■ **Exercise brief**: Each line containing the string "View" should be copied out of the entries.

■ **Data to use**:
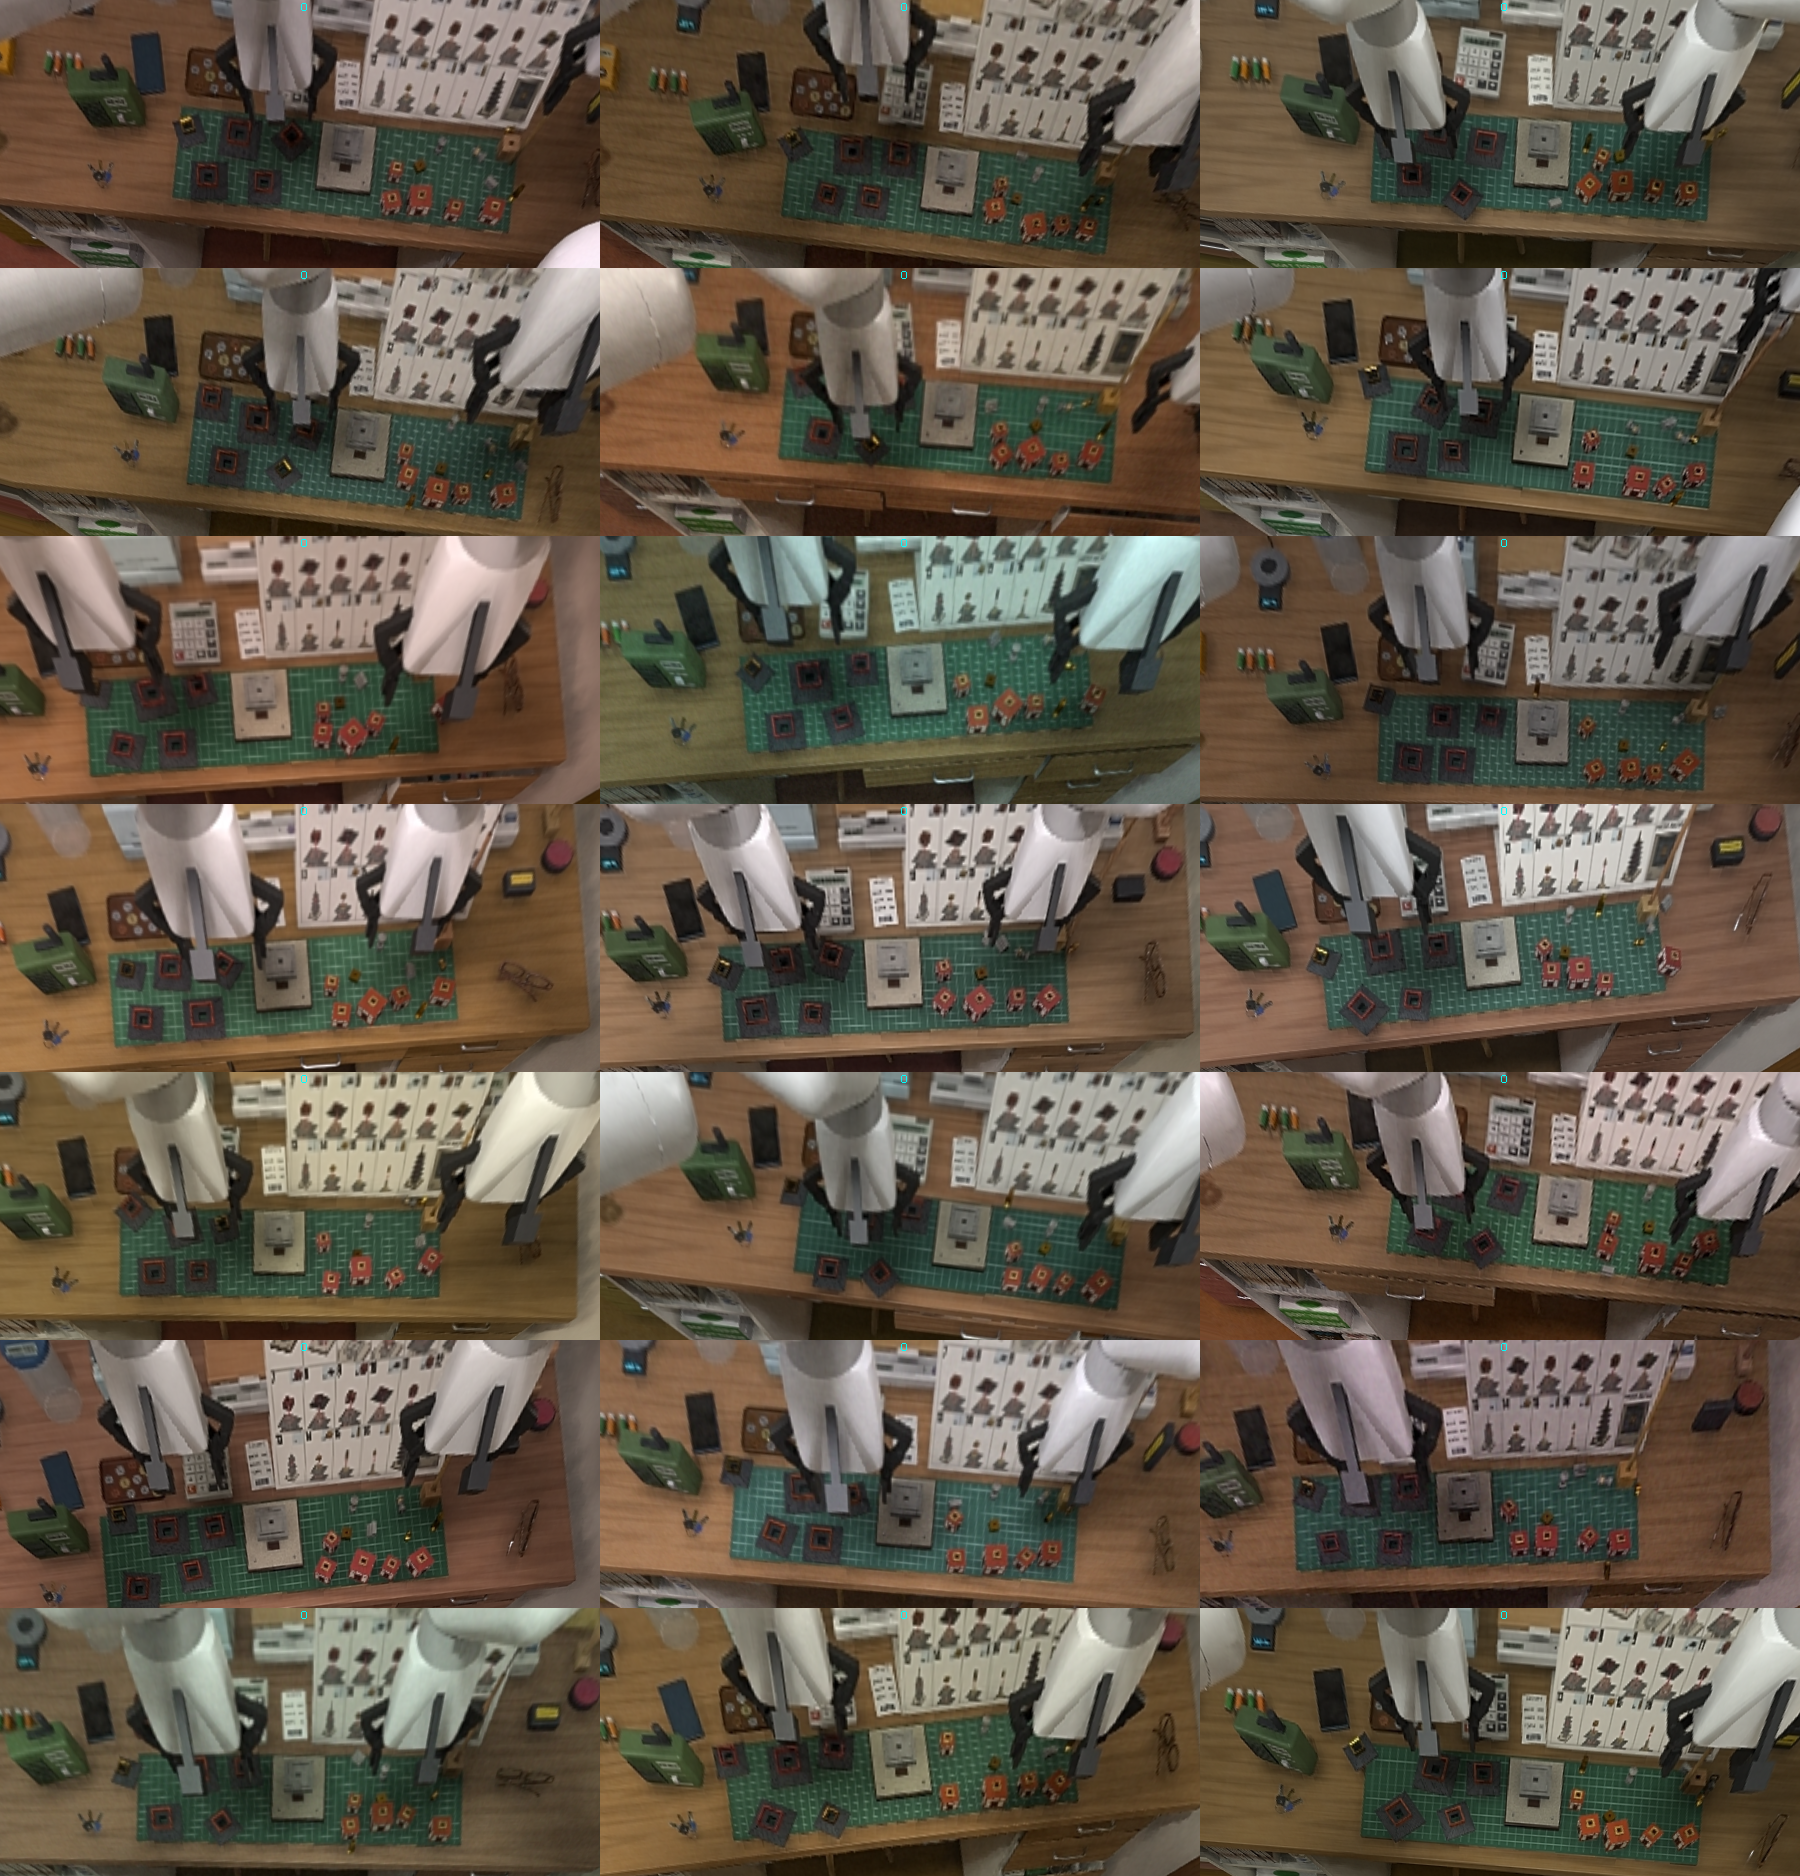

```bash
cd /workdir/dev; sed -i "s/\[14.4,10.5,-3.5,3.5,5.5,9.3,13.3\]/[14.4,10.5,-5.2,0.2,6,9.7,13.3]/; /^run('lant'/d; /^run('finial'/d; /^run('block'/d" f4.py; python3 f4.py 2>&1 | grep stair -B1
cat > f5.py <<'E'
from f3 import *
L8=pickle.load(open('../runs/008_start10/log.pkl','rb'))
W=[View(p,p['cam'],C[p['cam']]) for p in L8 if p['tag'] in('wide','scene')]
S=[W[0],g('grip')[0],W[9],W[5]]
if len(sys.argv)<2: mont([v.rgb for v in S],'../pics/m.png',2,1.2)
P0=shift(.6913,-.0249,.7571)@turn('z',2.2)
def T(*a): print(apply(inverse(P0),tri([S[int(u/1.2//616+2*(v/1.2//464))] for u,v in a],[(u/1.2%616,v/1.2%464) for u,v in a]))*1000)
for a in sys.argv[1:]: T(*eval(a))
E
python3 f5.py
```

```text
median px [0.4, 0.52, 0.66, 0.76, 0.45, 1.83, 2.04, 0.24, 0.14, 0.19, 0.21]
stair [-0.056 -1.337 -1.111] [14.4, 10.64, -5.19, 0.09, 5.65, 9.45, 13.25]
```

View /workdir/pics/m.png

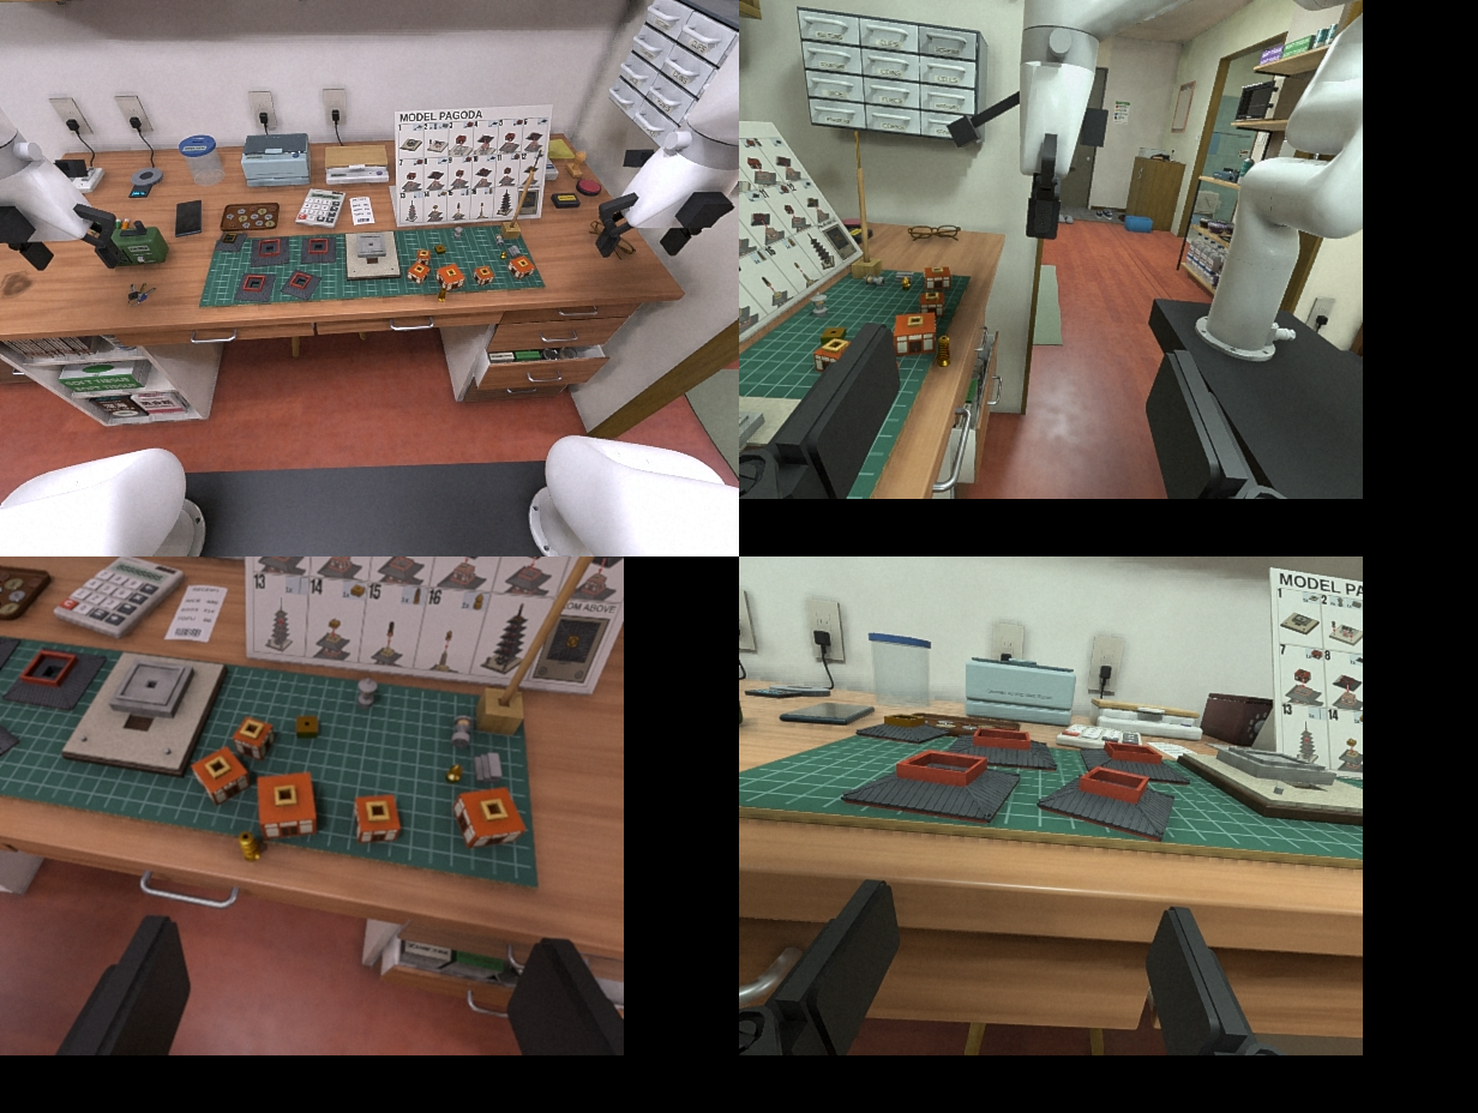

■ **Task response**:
W=[View(p,p['cam'],C[p['cam']]) for p in L8 if p['tag'] in('wide','scene')]
View /workdir/pics/m.png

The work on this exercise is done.